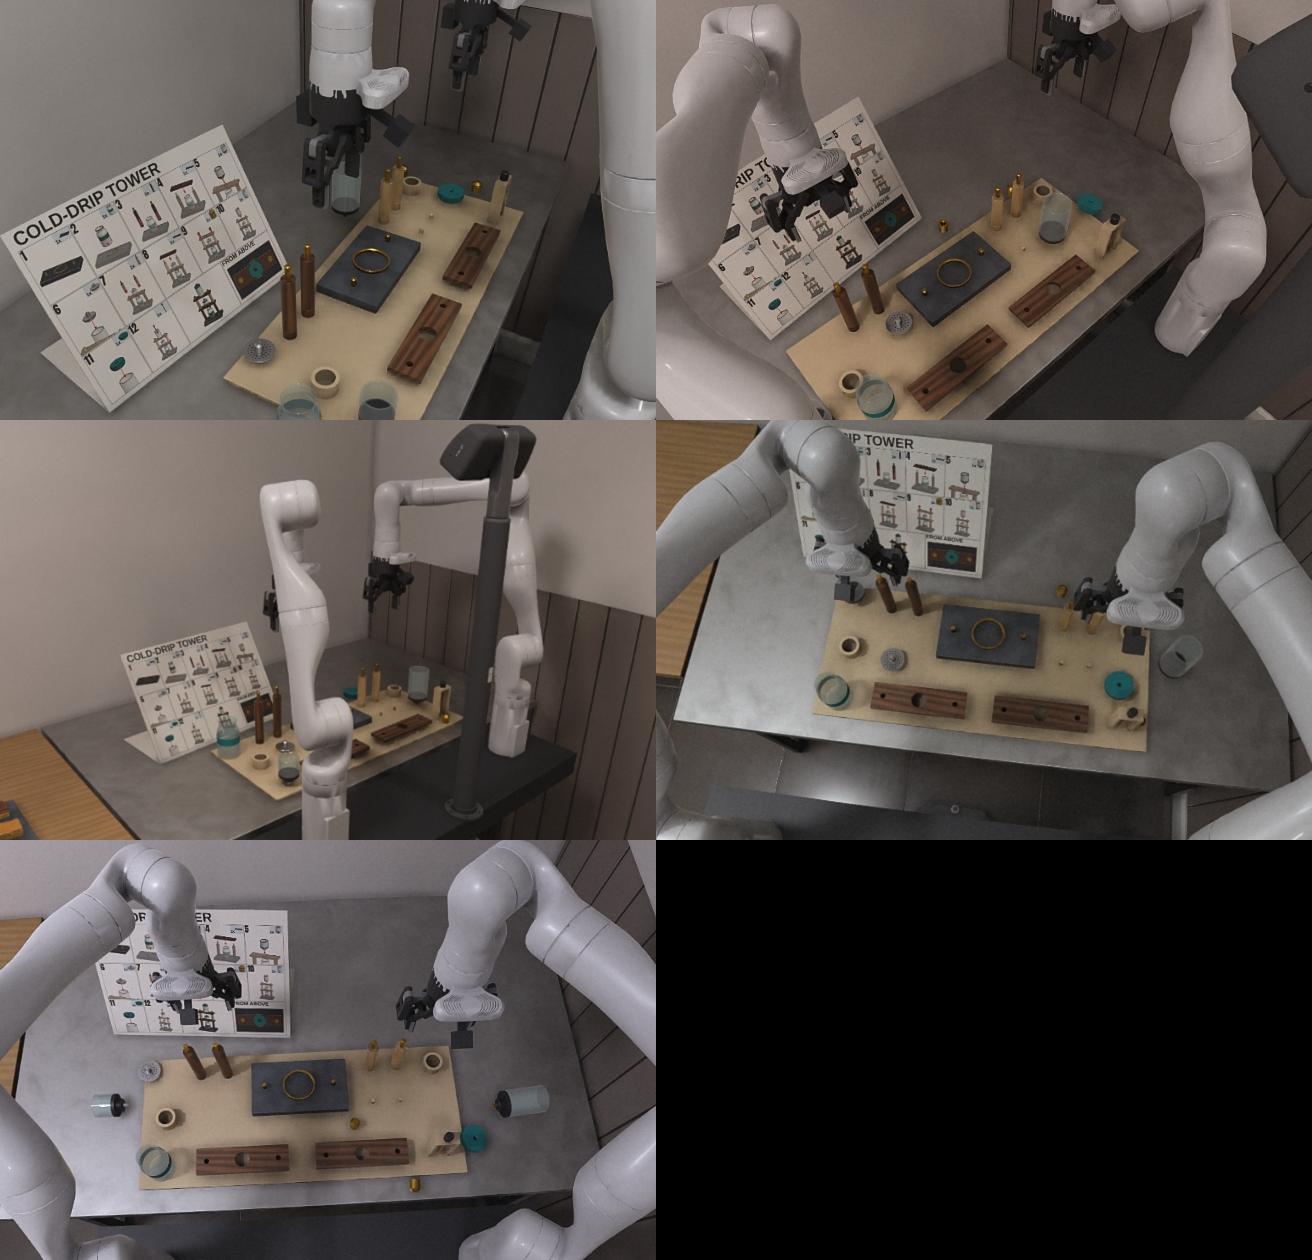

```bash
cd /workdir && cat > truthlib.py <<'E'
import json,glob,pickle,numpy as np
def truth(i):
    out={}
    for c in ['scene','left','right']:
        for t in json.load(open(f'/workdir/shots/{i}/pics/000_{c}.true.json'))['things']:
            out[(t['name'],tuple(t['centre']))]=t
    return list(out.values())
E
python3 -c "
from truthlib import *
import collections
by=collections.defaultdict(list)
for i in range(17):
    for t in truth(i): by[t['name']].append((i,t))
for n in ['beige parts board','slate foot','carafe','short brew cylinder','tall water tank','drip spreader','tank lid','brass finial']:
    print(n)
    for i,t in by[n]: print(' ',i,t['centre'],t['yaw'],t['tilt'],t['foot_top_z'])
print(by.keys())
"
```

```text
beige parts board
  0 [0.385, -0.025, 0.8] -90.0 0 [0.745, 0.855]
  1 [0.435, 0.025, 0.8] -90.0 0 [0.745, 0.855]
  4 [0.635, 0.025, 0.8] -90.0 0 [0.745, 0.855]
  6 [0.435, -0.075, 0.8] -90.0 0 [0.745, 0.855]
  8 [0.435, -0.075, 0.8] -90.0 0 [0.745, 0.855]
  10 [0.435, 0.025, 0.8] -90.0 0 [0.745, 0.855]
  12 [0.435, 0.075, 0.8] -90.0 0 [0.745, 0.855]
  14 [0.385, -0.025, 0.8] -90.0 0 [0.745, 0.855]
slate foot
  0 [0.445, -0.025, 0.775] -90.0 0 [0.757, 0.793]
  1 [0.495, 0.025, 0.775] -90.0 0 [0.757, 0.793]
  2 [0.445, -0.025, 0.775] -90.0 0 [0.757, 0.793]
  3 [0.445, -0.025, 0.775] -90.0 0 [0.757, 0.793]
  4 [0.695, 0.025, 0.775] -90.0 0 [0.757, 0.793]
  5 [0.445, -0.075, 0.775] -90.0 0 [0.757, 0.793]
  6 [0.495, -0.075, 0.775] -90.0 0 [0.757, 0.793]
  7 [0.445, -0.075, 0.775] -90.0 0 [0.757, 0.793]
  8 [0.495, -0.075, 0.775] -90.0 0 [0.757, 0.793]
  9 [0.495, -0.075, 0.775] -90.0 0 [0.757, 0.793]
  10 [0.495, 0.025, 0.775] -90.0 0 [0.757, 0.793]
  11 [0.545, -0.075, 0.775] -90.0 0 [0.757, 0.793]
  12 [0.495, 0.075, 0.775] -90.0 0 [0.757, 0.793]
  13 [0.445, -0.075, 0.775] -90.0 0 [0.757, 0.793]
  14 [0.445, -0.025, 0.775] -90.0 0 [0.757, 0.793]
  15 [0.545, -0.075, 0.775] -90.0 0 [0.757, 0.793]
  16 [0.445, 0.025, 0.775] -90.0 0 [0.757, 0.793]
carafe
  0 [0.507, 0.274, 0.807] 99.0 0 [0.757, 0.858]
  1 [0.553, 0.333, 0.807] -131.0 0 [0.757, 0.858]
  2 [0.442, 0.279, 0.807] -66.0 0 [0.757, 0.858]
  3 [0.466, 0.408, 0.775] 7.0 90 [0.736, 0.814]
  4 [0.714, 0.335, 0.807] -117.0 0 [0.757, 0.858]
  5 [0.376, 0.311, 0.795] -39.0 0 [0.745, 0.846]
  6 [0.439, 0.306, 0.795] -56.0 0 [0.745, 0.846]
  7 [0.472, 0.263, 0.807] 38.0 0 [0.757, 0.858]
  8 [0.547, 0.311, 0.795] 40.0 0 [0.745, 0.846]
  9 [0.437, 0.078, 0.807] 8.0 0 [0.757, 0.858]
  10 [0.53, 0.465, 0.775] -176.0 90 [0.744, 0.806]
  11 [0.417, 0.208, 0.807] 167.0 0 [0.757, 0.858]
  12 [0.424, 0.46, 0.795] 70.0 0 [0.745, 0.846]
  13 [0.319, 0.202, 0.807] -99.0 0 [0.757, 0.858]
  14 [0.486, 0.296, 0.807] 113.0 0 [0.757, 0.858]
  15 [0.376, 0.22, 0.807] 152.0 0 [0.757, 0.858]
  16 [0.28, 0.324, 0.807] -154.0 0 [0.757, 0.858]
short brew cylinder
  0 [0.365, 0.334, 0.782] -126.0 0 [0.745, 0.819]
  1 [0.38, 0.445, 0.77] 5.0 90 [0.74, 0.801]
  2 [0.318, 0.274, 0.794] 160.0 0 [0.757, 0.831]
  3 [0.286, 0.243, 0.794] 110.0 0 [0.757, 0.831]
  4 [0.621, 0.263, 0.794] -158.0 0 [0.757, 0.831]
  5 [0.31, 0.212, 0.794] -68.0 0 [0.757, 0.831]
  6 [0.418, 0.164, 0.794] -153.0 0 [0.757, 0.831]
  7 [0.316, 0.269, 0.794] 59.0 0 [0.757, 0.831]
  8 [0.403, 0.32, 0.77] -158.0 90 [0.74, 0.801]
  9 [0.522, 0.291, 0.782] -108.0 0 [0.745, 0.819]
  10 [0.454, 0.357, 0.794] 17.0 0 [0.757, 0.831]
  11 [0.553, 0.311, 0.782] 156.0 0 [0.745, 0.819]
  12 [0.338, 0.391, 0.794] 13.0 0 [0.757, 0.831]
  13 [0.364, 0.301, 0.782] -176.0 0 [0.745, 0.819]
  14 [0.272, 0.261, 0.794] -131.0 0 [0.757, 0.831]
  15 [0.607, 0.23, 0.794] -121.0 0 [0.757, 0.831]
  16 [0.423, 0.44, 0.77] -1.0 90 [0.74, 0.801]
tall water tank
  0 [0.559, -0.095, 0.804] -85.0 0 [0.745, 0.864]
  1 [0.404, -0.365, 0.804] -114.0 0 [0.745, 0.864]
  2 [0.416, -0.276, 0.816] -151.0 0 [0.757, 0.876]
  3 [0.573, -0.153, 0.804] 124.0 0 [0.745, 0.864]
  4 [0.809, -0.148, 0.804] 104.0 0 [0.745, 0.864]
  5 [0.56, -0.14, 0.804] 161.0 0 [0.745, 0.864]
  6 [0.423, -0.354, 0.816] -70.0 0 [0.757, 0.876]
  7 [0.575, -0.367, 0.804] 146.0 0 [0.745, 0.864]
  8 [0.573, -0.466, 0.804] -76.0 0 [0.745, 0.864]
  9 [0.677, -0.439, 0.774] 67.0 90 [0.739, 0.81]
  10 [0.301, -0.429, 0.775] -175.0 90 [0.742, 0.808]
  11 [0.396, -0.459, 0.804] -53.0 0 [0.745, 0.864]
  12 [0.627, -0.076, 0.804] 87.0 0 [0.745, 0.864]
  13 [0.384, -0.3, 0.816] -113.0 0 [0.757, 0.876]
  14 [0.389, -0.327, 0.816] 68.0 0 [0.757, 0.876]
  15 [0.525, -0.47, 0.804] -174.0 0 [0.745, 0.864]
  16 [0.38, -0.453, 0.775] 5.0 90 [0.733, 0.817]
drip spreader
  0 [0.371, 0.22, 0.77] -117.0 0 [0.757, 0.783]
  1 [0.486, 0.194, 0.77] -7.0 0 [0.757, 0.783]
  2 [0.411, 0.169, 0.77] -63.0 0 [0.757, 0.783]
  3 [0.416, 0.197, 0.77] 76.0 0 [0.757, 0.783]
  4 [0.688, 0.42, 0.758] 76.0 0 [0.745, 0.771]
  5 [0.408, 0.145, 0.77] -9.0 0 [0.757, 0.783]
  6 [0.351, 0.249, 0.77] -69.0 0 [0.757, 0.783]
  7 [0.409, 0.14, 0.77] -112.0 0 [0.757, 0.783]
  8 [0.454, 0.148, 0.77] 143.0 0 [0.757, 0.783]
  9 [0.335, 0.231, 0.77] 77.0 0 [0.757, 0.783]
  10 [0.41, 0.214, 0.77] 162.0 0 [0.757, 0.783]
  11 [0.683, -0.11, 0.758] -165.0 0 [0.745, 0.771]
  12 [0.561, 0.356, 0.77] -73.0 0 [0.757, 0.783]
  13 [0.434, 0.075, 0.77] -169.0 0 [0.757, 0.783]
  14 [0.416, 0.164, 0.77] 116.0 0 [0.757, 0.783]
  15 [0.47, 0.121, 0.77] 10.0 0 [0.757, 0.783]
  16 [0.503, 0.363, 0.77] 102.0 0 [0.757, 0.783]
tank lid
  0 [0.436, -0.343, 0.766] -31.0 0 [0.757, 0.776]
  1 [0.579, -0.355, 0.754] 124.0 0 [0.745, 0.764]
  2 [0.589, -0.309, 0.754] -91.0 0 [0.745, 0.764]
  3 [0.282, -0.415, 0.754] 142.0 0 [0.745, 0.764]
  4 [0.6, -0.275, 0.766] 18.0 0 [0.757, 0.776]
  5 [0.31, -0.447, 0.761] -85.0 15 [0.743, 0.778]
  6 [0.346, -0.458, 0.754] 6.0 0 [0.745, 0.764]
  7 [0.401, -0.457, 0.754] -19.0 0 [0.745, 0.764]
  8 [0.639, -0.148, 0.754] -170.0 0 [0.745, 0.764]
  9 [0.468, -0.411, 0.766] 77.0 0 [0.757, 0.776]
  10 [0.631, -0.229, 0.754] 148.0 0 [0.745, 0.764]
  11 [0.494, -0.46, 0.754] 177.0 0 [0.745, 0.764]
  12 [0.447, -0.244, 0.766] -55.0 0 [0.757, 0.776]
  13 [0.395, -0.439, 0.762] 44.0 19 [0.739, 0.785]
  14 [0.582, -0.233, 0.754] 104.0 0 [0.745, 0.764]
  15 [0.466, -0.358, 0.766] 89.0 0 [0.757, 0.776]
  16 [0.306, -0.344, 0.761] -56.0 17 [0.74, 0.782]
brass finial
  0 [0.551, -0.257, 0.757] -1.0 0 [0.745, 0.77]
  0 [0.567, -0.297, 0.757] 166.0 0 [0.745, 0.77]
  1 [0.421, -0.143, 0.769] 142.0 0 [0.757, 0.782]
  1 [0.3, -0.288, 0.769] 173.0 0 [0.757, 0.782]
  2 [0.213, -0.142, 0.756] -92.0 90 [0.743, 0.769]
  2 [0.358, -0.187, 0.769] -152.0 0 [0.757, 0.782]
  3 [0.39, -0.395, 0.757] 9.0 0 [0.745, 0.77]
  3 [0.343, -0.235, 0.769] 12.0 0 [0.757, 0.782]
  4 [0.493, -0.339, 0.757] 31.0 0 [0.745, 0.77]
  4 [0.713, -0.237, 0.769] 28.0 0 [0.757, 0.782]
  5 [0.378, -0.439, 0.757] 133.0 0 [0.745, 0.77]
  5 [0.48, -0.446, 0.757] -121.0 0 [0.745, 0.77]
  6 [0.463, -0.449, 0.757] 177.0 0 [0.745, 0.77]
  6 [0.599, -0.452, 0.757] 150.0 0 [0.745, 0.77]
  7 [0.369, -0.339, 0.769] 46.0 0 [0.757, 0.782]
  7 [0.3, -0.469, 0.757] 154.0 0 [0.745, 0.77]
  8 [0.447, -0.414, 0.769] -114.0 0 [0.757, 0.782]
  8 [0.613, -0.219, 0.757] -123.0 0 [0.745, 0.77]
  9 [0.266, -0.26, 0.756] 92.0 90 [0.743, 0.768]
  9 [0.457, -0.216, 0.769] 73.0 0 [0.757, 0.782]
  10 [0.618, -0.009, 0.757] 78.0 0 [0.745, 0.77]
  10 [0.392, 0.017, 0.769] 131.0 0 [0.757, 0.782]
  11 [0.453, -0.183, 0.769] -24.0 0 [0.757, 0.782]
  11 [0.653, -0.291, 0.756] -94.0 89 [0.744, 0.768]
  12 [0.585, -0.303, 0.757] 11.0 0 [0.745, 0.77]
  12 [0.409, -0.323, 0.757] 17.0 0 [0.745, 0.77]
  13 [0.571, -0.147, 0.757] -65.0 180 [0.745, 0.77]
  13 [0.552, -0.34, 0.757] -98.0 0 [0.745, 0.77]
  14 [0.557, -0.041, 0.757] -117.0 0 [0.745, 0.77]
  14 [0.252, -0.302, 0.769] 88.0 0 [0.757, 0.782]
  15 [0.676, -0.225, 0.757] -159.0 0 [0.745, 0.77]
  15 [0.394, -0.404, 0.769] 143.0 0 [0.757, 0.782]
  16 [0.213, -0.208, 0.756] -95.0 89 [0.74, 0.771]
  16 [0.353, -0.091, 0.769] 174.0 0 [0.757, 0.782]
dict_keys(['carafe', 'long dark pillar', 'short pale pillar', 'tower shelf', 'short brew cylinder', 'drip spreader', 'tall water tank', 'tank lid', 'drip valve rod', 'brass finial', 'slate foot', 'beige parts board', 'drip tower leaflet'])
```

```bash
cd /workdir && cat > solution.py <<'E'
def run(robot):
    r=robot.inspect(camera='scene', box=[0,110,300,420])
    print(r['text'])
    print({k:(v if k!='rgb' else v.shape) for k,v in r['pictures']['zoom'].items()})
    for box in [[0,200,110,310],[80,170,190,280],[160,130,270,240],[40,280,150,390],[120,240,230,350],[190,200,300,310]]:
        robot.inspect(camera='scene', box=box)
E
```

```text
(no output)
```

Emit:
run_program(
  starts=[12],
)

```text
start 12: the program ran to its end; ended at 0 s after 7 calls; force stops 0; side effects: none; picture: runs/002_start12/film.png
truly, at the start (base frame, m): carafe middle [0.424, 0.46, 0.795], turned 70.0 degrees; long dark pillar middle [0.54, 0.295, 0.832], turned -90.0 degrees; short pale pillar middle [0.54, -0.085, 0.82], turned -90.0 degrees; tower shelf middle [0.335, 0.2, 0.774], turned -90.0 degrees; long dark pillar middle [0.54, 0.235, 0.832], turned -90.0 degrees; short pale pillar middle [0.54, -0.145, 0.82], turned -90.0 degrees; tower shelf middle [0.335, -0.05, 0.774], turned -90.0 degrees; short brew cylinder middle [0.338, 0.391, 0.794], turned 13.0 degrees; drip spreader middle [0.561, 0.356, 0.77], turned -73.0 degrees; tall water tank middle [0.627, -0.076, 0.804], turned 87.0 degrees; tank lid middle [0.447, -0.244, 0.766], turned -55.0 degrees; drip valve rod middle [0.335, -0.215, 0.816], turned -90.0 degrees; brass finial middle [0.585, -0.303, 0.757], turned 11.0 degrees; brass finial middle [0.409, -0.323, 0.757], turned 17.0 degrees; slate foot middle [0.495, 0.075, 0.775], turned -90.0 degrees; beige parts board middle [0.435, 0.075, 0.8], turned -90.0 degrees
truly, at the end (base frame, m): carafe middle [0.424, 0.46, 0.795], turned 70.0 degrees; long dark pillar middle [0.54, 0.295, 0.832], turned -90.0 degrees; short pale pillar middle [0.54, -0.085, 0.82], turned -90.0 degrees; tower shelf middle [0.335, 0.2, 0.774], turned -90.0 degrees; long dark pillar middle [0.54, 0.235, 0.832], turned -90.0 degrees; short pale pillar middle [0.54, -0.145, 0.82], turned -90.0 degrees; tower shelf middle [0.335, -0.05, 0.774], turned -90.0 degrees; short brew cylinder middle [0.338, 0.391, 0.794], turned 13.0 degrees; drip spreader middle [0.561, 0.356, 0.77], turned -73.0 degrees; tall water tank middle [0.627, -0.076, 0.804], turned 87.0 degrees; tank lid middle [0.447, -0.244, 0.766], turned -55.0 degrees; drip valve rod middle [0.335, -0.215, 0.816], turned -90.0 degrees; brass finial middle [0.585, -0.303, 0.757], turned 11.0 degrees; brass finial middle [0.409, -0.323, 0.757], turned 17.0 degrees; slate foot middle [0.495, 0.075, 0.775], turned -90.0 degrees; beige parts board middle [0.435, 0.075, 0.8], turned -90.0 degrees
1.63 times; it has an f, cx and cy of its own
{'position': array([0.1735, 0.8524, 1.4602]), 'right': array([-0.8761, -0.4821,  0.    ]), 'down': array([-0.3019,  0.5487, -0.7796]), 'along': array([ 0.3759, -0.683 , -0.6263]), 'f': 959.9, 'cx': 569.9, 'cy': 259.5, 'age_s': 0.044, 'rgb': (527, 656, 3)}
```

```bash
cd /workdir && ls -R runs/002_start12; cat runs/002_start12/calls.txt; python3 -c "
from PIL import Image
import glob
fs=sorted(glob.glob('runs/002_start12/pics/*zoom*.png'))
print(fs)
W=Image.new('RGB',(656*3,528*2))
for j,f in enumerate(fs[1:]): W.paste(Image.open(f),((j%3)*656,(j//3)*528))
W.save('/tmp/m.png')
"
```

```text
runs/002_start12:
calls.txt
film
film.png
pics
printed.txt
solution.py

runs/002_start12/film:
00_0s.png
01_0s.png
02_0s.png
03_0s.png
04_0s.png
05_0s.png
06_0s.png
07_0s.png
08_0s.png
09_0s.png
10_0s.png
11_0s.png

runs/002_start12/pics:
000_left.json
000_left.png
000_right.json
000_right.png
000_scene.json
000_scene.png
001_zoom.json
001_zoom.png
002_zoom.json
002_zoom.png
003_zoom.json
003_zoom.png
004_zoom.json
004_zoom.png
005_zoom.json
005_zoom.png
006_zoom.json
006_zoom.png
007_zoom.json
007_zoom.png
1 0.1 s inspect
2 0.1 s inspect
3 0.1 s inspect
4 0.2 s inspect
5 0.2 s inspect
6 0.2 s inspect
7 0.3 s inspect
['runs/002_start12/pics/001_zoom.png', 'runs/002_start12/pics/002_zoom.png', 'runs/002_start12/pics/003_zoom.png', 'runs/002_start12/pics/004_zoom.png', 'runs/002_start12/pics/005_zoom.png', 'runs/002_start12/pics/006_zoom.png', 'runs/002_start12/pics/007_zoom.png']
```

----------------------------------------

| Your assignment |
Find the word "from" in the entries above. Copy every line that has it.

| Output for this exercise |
from truthlib import *
from PIL import Image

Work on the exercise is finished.